ISIS mass murdering of innocent people would immediately draw a well-equipped, highly trained, all-volunteer global police force capable of effectively engaging ISIS criminal forces with both lethal and non-lethal force.  The avoidance of collateral damage would be its top priority while offering human rights protection zones as an alternative to extremist zones or the zones of constant vulnerability that exist now.  The global police force’s secondary mission would be blockading extremist forces thus limiting their resources and unfettered expansion.  ISIS cannot be defeated with military tactics that allow collateral damage.  Military alliances of a few states, political parties, ethnic groups or religions are no improvement.    The loss of innocent lives would be outlawed as they are within our own nation’s collection of 50 unique states, array of political parties and thousands of individual religious differences.  This golden rule of ‘do unto others what you would want done to you’ is shared by most religions and should be applied in war as well as economics, health, and environment policies globally.  Such a code offers a sound foundation for building a better world where freedom and security are everyone’s fundamental right. 

Adequate funding for these initiatives would be a vital task.  A global financial transaction tax could be levied and collected for such war, pandemic, climate change and natural disaster prevention/preparedness/reactionary measures.  Economic cost savings from the prevention of so many costly but preventable crises would soon yield sufficient sustainable resources for other human rights endeavors.  Cost effective investments in human capital instead of preserving the increasingly costly status quo of national sovereignty and the inherently unfair/virtually unregulated global capitalism is a fundamentally wise economic and sustainable choice.  Is there any doubt that free trade would best flourish on a level, clean, healthy and well educated playing field?  A field where business contracts were reliable and enforced equally in every corner of the world.

Territorial disputes between great and small nations (South China Sea, Ukraine, Kashmir, West Bank, Outer space…), ethnic groups (Kurds, Chechens…)  or religions (Sunni/Shiite, Islam/Hindu, would be settled in courts not on battle fields.

U.S. leaders often speak about ‘defending freedom’ but our foreign policy usually protects national interests.  We have not yet realized that our best interests are in protecting the inalienable rights of all mankind.  Albert Einstein once said “Nationalism is an infantile disease.
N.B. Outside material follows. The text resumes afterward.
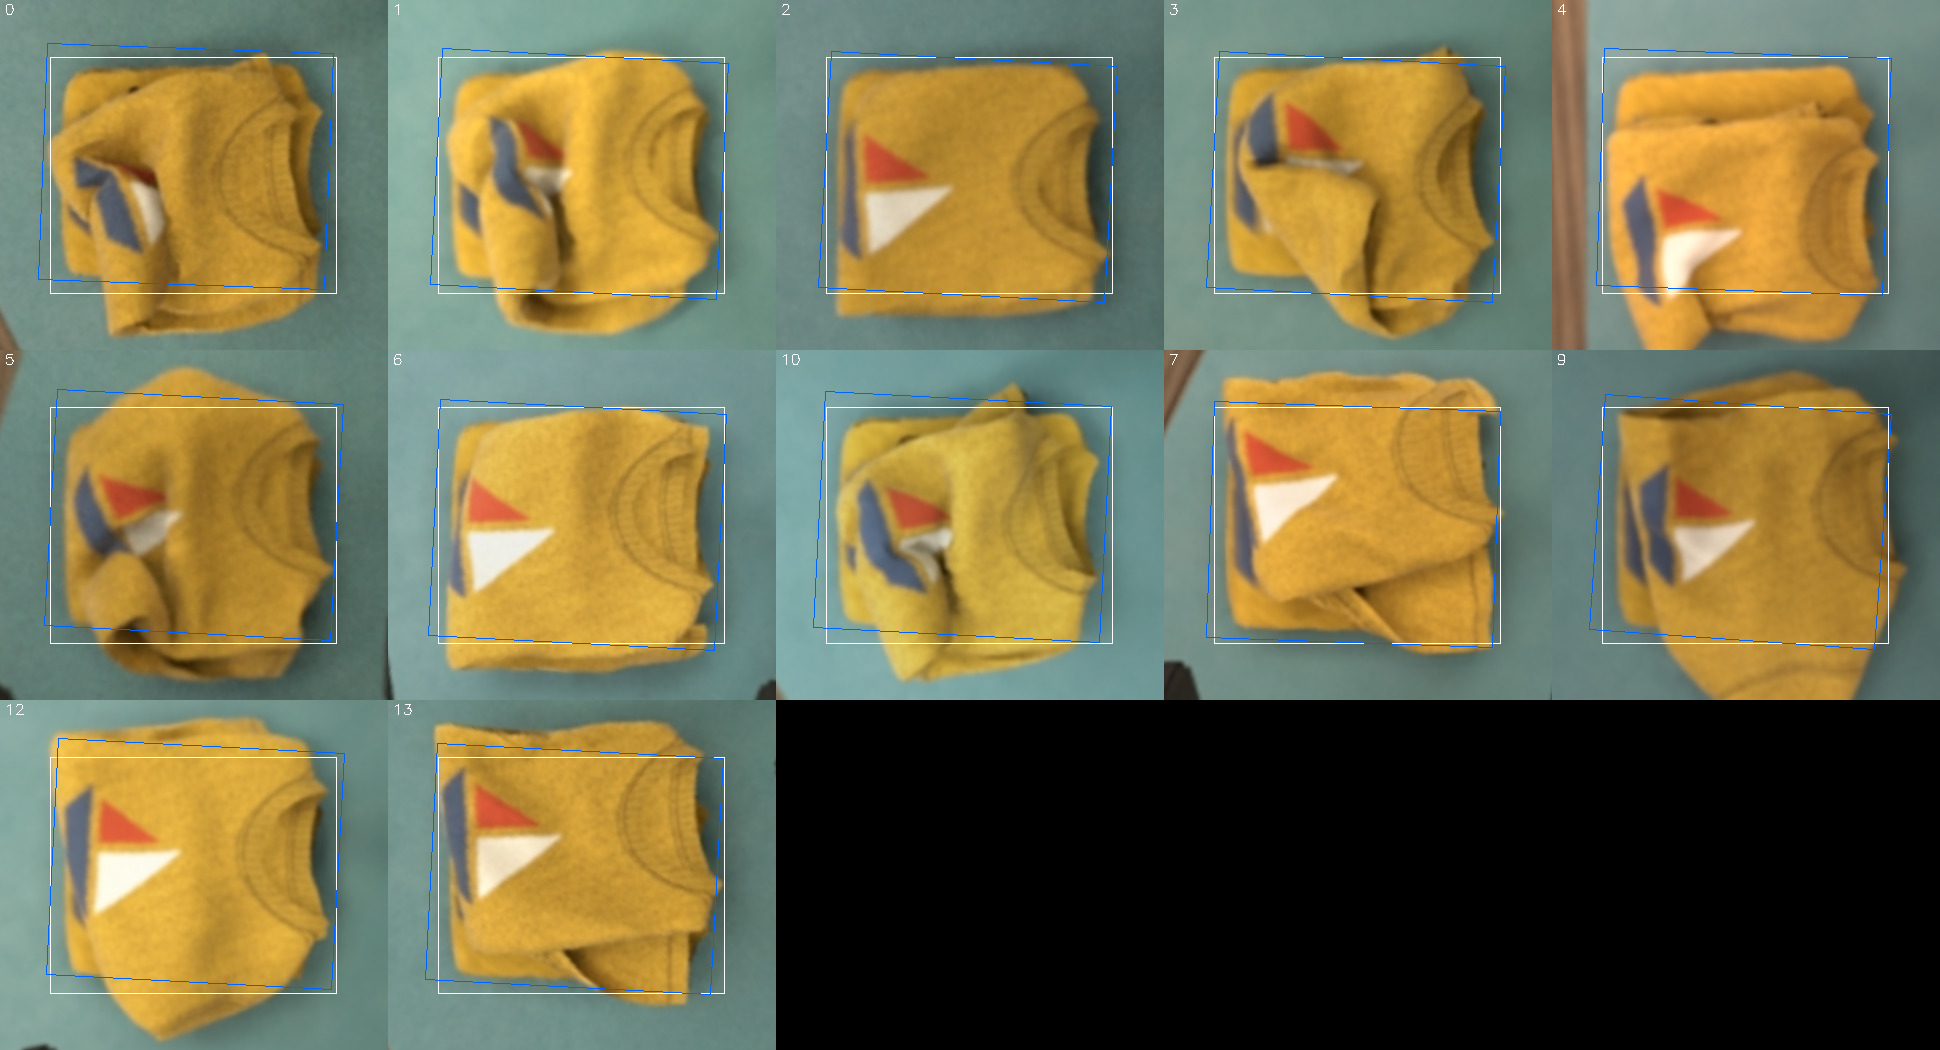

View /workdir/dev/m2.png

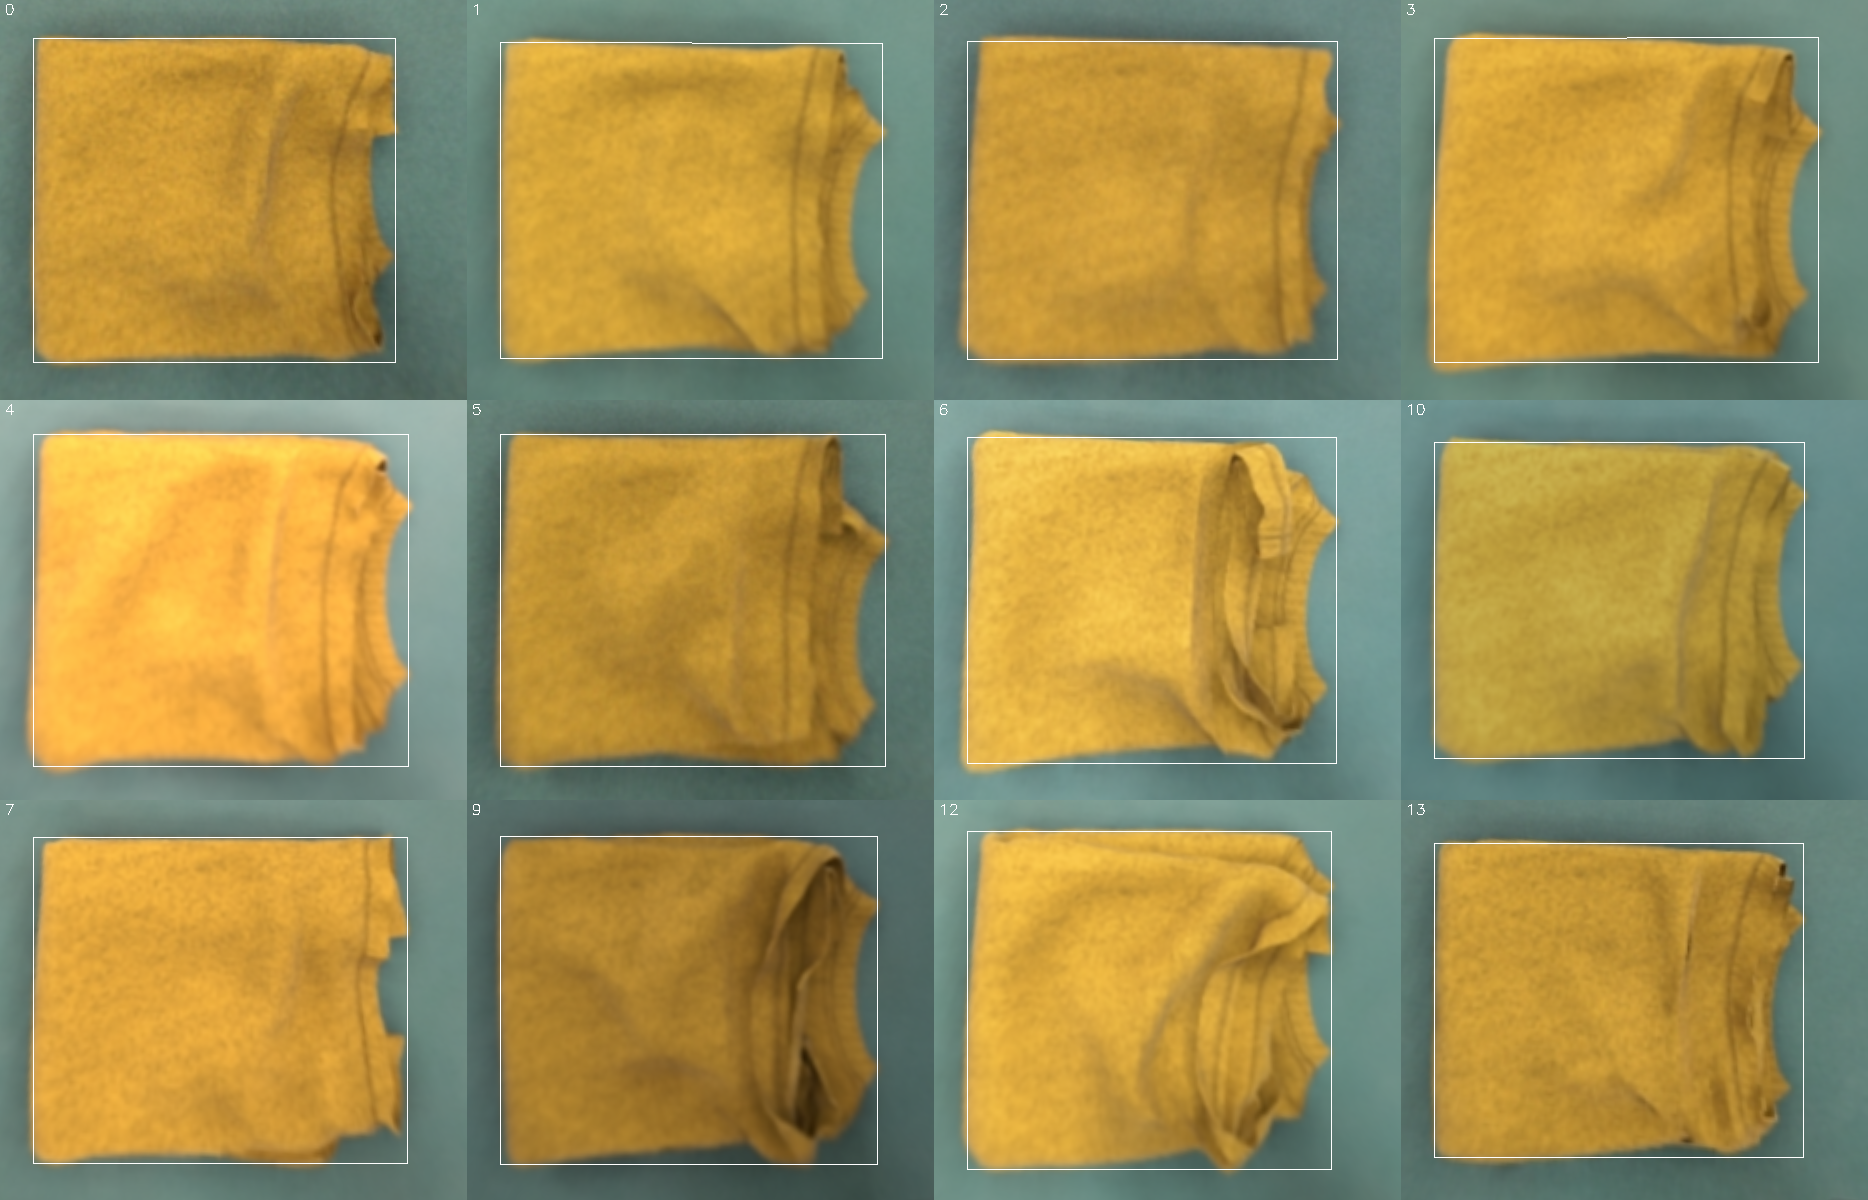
It is the measles of mankind.”  In that context, national sovereignty is a virus -- a lethal infection that has kept the grand ideals of the Magna Carta from being applied globally.

Chances are June 16th will pass and then the 4th of July.  And most Americans will remain ignorant of this fundamental American calling … of “liberty and justice for all”.  A world federation with powers limited by a constitution and a global bill of rights is the best chance we have of reaching that goal.  And time is running out.